My laptop–and my novels-in-progress–are currently on their way to the HP Repair facility in Texas. The general estimate of how long I’ll be without them is about two weeks. While I’d rather not start a new novel before either of those are finished, the muses in my head have no problem forging ahead. I think the presence of those incomplete pieces prevented my imagination from taking the bit between its teeth and running.
I wrote Safe House several years ago. It ended up around 120,000 words. I knew it needed a heck of a lot of work, even when I finished it. The time between then and now has also allowed me to realize that the two stories within the novel should really amount to two novels.
So I have spent the past four years struggling with these novels. I’ve made a dozen or so false starts on both; I write the first few chapters before getting stuck. The main plot appears pretty easy to get onto paper, but complicating things enough for the novel to last 75,000 words is the problem.
I haven’t given up on it because of the characters. I love them. I love exploring their imperfections, putting them in difficult situations, and watching them struggle through adversity. I know them so well that they might as well be sitting in the room with me.
The muses in my head latched onto Safe House, specifically what would be the first of the two novels.
They started with gentle prodding: why not set it in Plymouth? I work close to the waterfront, so I know the area pretty well. Plus the charm of Main Street, Burial Hill, and the tourist shops at the shoreline will provide the an engaging setting for the reader. I even spent an hour on Saturday morning taking pictures of everything that sparked my imagination.
Then the muses became a bit more aggressive. I should start the novel in the middle of the action, with a car chase. The main character is already on the run, and she’s got the bad guys nipping at her bumper. I’ve never imagined the story starting this late. I’ll go with it, though. The best Chapter 1’s start with action that draws the reader into the story.
After getting me so agreeable, the muses sprung the biggest change on me. They wanted to make a strong, mysterious professional assassin voluntarily collaborate with my main character.
I almost shut the muses down and chocked the novel up to being put off forever. He wasn’t that kind of person, and I wasn’t sure I wanted him to even lean that way. He had his own code that wouldn’t let him do that. He’s a lone wolf through and through.

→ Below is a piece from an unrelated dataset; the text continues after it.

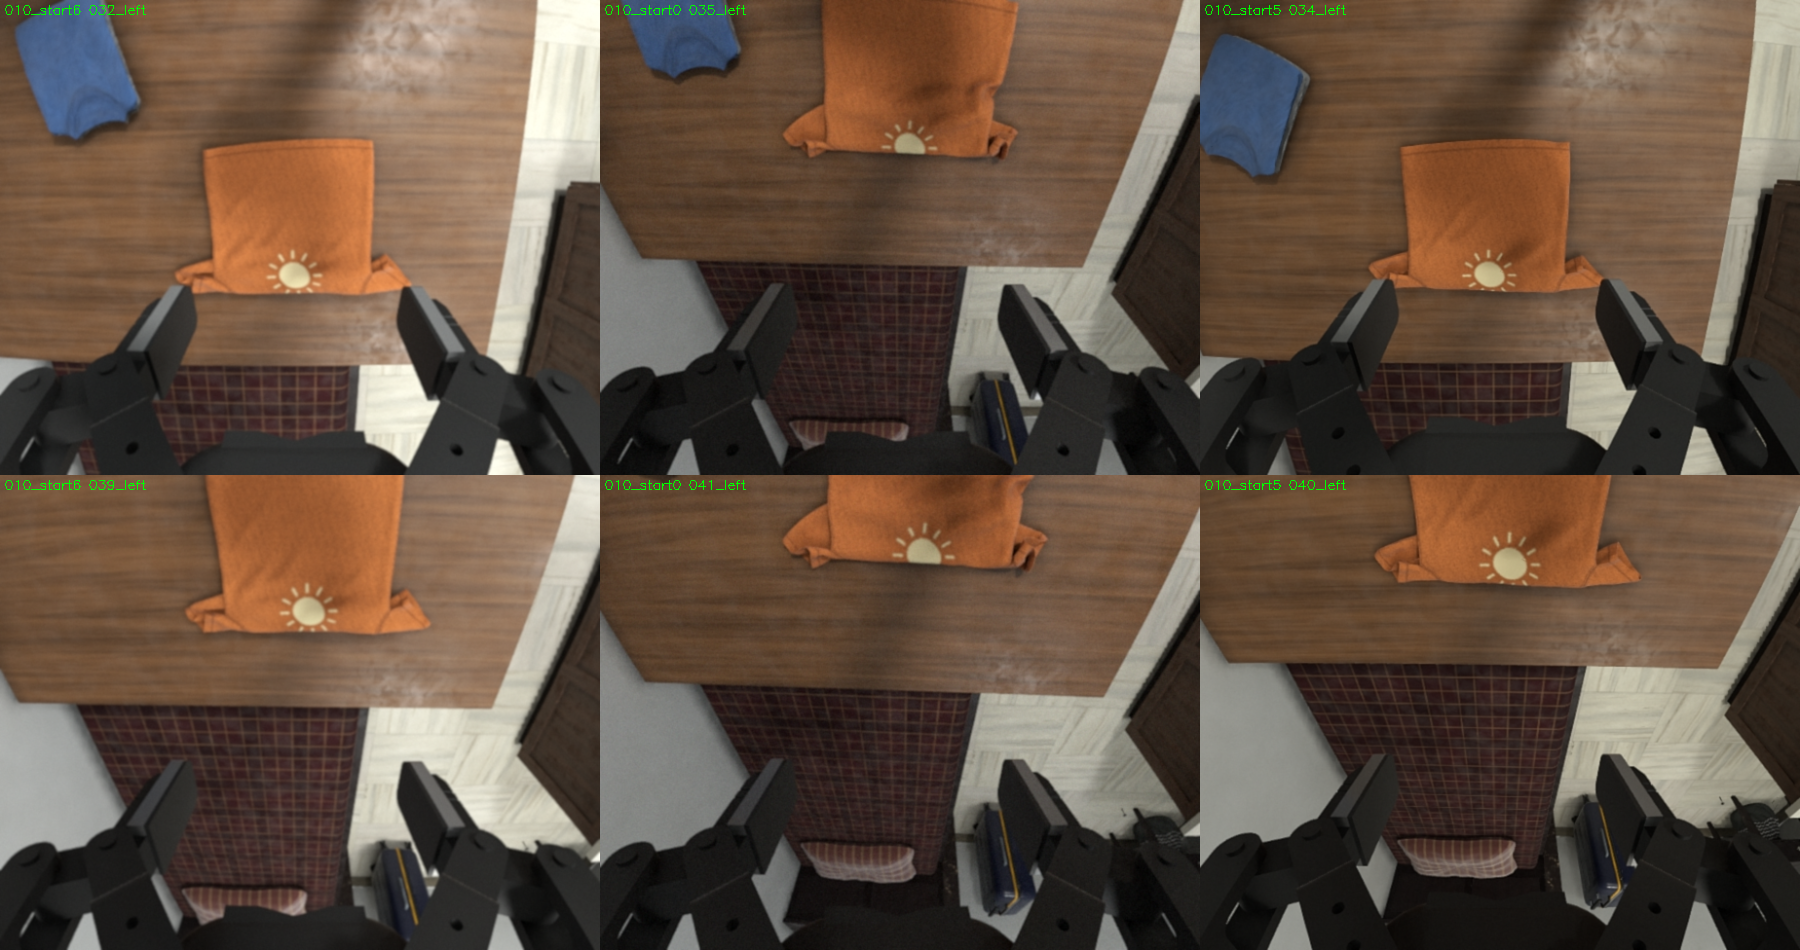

I went to bed thinking that the outlining and the planning I’d been doing had all been for nothing. I didn’t want to change that character so much. He wouldn’t resemble the man I’ve come to know over the past few years.
Funny how sleep resets the mind. It’s been four years since I finished that first draft of Safe House, and I’ve not done much with it since then. I need to get it written. I’ve spent too much time with it rattling around in my head. Maybe this is the push I need, and maybe I’ll actually like this new character. Who knows, maybe readers will too.
Have you struggled with whether or not to change a favorite part of your novel or story? Did you make the change? Or did you leave it as is?